Não havia dor. Só o corpo todo sob ameaça. Pressão. Essa coisa que sobe na garganta e faz engolir em seco. Mas a alma, ah! Essa crescia e encolhia, assustada. Temi que não coubesse de volta; o risco é que se soltasse em um espirro junto com os perdigotos. O corpo, que sempre foi muito forte, perigava esvair-se. A alma que sempre esteve em perigo, finalmente, ameaçava se firmar. Havia um sentido na vida, até na dor e no sofrimento. Preso por um gancho que segurava bolsas de sangue e soro ligadas a meus braços e pescoço por doloridas agulhas, eu divagava.
Vivemos atormentados em busca de algo que devia estar mas não esta e nem sabemos o que seja. Juntos somos uma multidão escura que grita desesperada, lutando para sobreviver ao sonho impossível de ser feliz. E somos sempre derrotados. Na derrota vencemos o sonho e vivemos nossas realidades, percebendo que felicidade é consequência e não objetivo.
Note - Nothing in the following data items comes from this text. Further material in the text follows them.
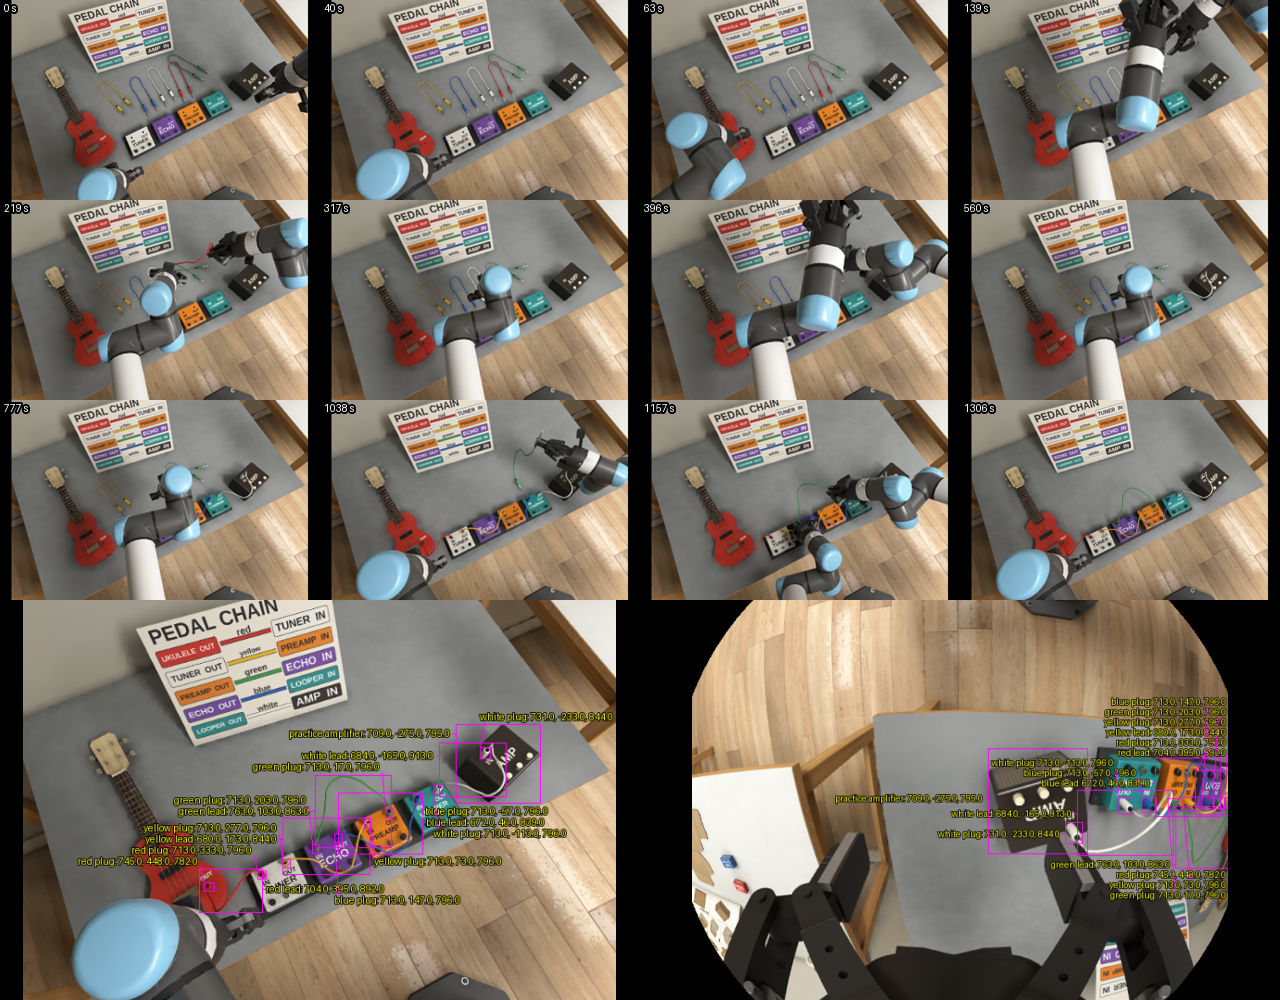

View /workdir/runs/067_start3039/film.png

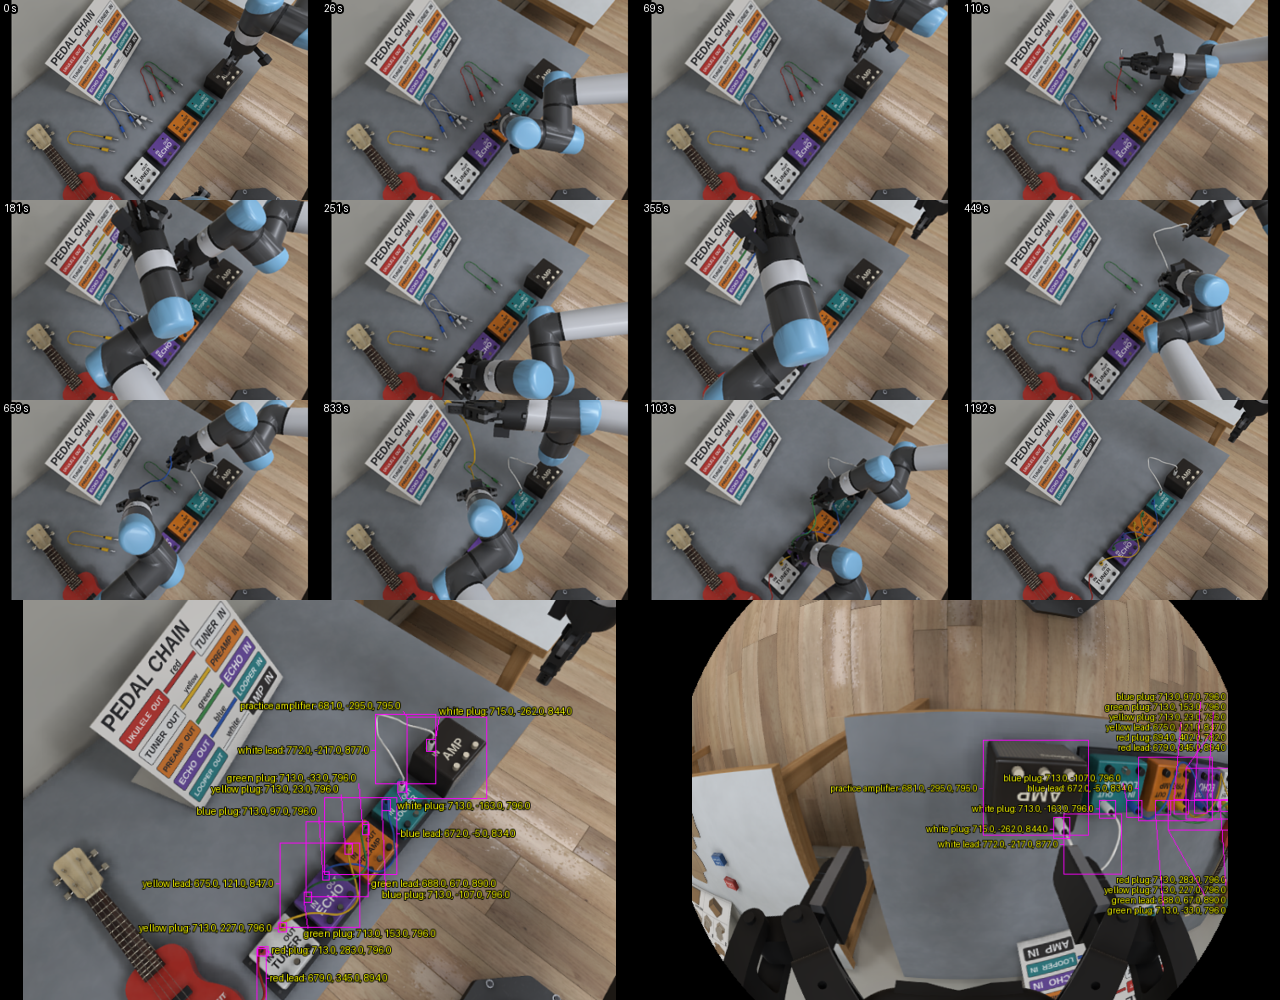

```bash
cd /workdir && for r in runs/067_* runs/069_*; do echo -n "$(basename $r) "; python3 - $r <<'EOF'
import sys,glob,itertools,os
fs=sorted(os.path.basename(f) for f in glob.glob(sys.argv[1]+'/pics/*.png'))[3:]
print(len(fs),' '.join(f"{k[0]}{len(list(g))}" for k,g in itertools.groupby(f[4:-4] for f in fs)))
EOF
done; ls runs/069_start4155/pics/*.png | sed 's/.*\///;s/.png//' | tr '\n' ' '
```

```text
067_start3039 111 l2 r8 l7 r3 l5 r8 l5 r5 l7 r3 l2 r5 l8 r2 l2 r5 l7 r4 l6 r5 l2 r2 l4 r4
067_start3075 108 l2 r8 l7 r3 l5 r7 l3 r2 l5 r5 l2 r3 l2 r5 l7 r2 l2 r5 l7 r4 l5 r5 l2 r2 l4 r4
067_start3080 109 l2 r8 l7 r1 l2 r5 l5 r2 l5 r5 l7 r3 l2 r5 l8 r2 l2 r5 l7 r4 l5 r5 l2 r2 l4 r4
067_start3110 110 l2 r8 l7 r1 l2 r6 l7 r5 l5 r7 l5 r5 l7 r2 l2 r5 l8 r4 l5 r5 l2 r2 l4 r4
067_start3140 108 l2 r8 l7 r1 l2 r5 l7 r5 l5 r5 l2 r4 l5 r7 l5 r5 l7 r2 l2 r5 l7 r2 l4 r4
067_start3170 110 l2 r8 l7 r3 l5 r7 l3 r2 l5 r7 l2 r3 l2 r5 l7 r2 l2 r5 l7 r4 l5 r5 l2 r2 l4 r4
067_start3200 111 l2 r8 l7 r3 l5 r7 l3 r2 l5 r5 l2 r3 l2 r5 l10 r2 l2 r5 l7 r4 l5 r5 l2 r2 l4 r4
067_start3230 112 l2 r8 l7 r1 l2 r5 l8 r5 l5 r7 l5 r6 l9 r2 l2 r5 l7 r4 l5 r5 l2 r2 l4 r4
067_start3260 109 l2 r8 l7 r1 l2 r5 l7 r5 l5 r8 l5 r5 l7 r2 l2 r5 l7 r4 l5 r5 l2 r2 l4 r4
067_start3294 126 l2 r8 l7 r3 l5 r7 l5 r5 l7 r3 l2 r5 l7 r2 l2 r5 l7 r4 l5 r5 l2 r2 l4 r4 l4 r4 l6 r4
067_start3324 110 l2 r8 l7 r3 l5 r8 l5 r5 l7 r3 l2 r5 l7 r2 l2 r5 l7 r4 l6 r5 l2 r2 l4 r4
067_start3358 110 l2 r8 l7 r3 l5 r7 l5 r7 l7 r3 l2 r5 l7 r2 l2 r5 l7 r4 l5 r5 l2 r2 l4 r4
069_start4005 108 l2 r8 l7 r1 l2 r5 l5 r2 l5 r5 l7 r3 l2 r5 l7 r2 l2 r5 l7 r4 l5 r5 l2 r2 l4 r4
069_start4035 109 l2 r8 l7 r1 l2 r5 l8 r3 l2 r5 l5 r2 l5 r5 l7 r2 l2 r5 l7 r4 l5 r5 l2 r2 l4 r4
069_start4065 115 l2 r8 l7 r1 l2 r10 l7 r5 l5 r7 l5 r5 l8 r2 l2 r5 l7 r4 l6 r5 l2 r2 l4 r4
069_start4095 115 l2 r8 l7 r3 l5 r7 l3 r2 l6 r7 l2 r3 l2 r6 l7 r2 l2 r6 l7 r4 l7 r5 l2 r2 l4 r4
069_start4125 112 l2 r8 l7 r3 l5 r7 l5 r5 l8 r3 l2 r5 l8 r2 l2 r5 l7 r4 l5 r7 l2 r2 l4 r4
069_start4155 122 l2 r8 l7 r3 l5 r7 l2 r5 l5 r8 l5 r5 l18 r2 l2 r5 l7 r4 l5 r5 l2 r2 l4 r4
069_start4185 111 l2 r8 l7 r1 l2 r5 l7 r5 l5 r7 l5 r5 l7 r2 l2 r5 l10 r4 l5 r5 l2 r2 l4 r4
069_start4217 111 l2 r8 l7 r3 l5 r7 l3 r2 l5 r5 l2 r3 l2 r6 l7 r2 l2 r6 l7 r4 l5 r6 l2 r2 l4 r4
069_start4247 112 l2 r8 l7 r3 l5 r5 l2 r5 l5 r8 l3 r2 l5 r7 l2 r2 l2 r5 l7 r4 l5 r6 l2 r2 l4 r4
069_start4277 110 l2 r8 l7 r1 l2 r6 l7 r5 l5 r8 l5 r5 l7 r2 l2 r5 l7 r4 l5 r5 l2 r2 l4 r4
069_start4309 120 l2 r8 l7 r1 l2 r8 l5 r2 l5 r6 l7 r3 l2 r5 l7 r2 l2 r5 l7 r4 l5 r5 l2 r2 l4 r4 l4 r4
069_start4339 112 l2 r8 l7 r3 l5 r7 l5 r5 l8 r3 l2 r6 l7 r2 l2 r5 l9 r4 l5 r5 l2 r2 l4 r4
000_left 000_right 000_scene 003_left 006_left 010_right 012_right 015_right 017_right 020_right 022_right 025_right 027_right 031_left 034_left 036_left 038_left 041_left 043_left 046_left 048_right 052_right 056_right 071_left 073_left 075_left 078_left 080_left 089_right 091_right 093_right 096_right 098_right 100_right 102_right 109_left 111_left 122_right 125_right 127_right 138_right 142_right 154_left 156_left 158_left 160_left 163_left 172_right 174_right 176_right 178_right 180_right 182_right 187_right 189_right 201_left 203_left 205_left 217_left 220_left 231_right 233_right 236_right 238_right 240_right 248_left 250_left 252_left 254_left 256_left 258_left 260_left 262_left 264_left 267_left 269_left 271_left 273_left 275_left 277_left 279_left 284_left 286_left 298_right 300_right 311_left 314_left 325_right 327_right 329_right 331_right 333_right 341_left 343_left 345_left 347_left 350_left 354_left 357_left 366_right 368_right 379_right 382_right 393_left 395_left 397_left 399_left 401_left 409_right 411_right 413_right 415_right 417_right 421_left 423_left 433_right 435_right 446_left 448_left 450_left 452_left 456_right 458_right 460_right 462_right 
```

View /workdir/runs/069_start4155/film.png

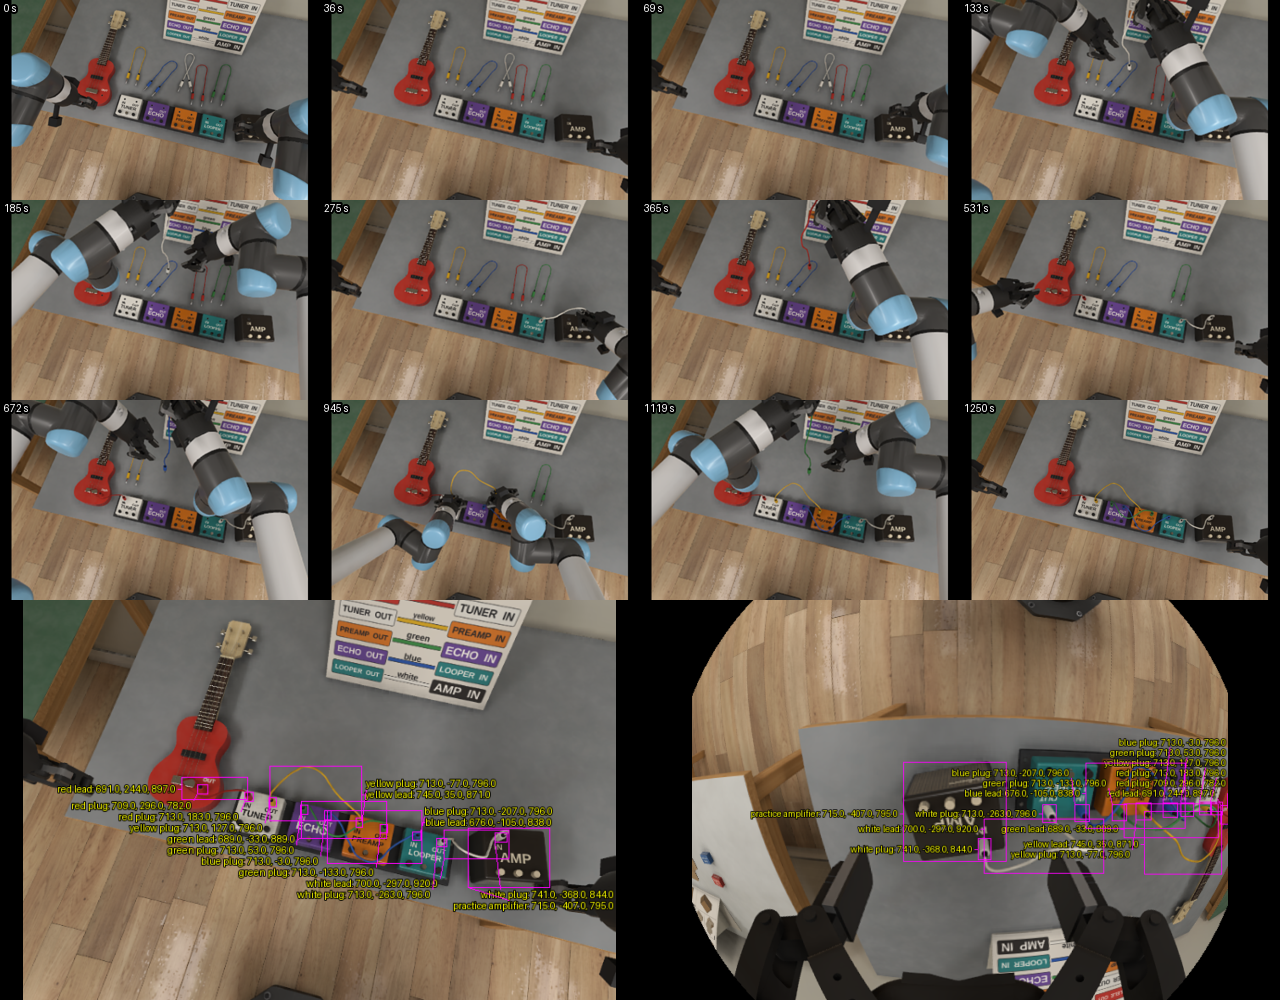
Cogitava enquanto algo penetrava minhas veias e meu cérebro, me apagando. Um "quik" e eu estava na UTI no outro dia. 24 horas longe da vida, do corpo, de mim mesmo, sem alma. As tripas ardiam, agora algo pisava em cima. A cada movimento, sua dor. Fui rodeado por enfermeiras que me informaram que eu acordava da cirurgia. O médico disse que fora uma boa operação, sem ser excelente. Cogitei por dentro sobre a diferença entre "boa" e "excelente". No que isso me prejudicava, quanto mais isso ia doer. Mas parecia tudo tranquilo, rotina para todos que me cercavam, como mais uma fornada de pão na padaria.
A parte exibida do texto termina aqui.